Now she’s her own boss with an illustrious list of blue chip clients including Lane Crawford, Gucci, Topshop and photographers like Nick Knight, Collier Schorr, Ben Toms and Glen Luchford. “The funny thing is I never worked for another producer. So I don’t really know how other people produce essentially – it’s something that came naturally to me.” The nature of the job could see her juggling conference calls in three different time zones at the same time to sourcing albino snakes for a Japanese Vogue shoot with Sean & Seng or setting a car on fire for Mert & Marcus. “The editorial shoots are the most fun – it’s where we get to be immature,” she smiles, “We are lucky we get to do the most ridiculous things.” If it all gets too much for Farago, there’s always her adorable beagle, Henry at her Dalston home and her teenage obsessions in comics and punk music which she’s carried through till today.
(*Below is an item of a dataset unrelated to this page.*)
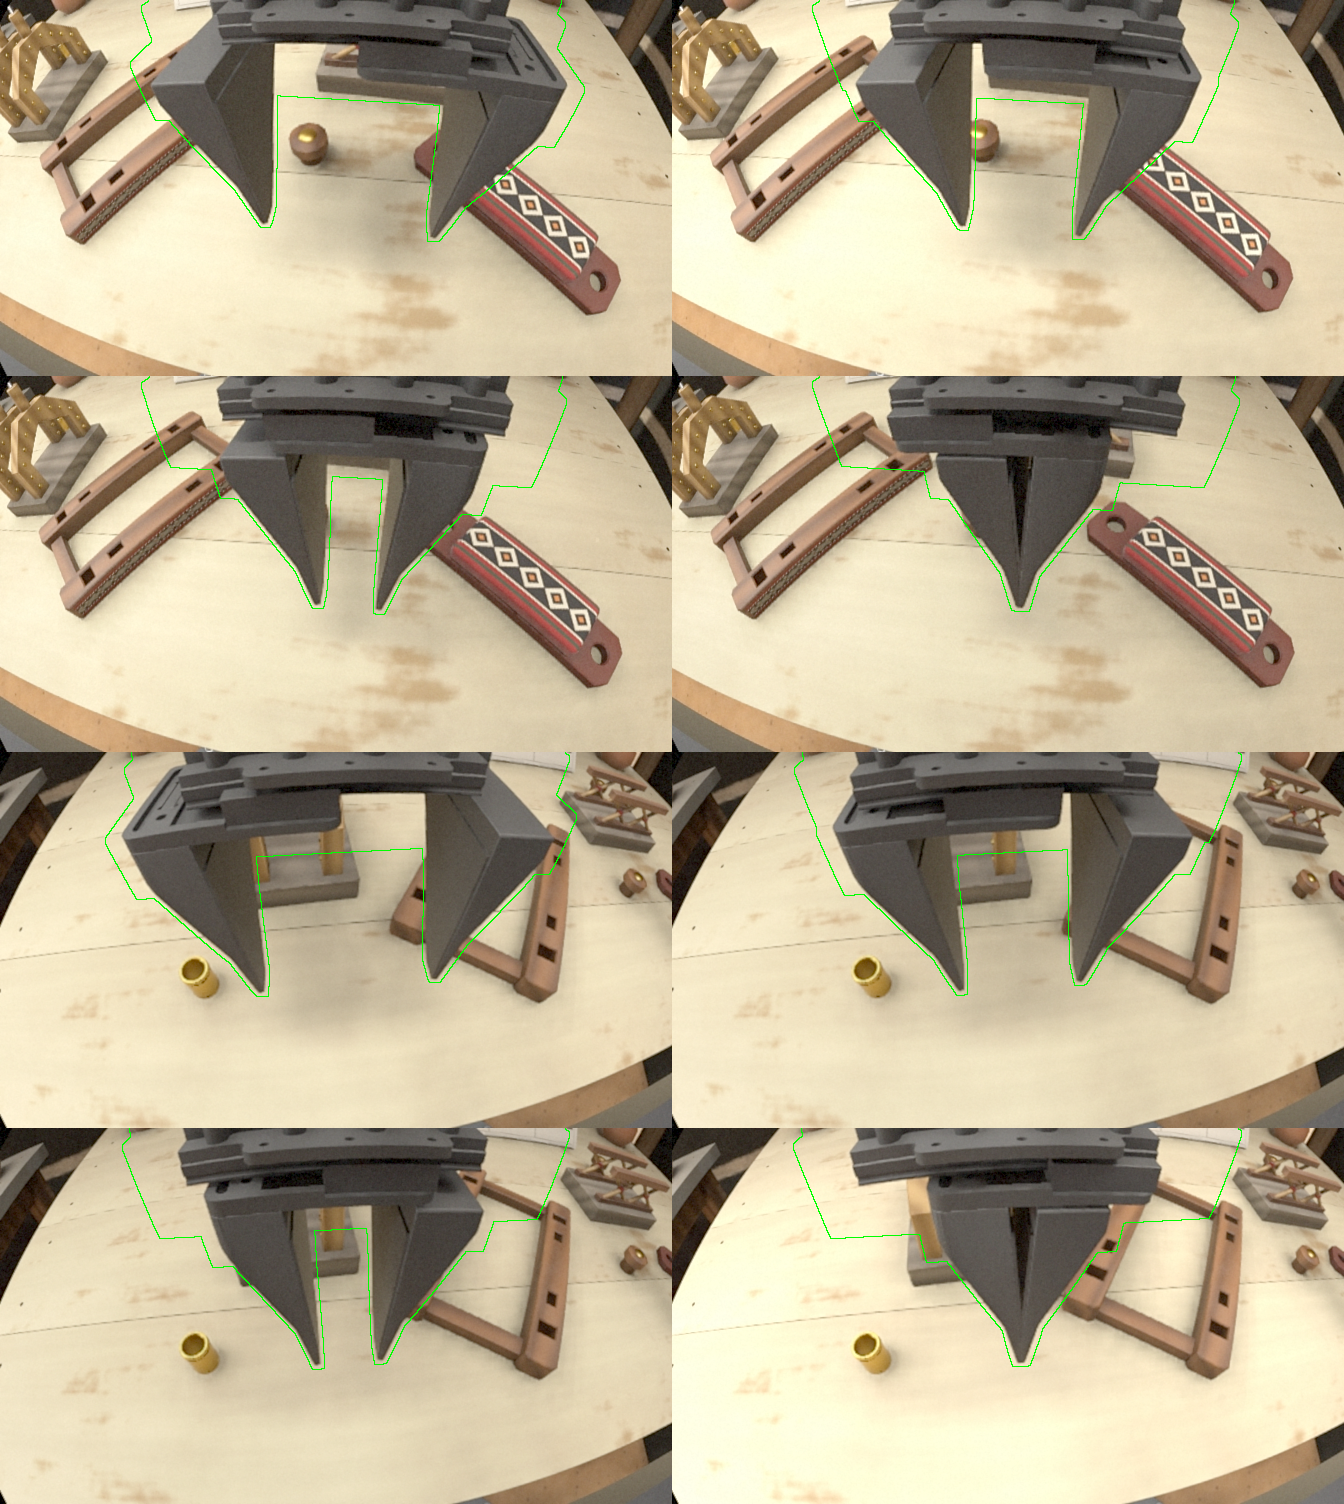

In fact, with her poker straight hair and chic, all-black outfit, she resembles a glamorous Goth, a description she's not likely to argue with. She laughs, “I describe my style as grown-up teenager. My teenage years very much moulded who I am today. And I still listen to the same music – a lot of Big Black, Dead Kennedys, obscure random noise bands from Japan. Even though I do go to all these fashion events or I go to fashion shows, I still always stay true to who I am.”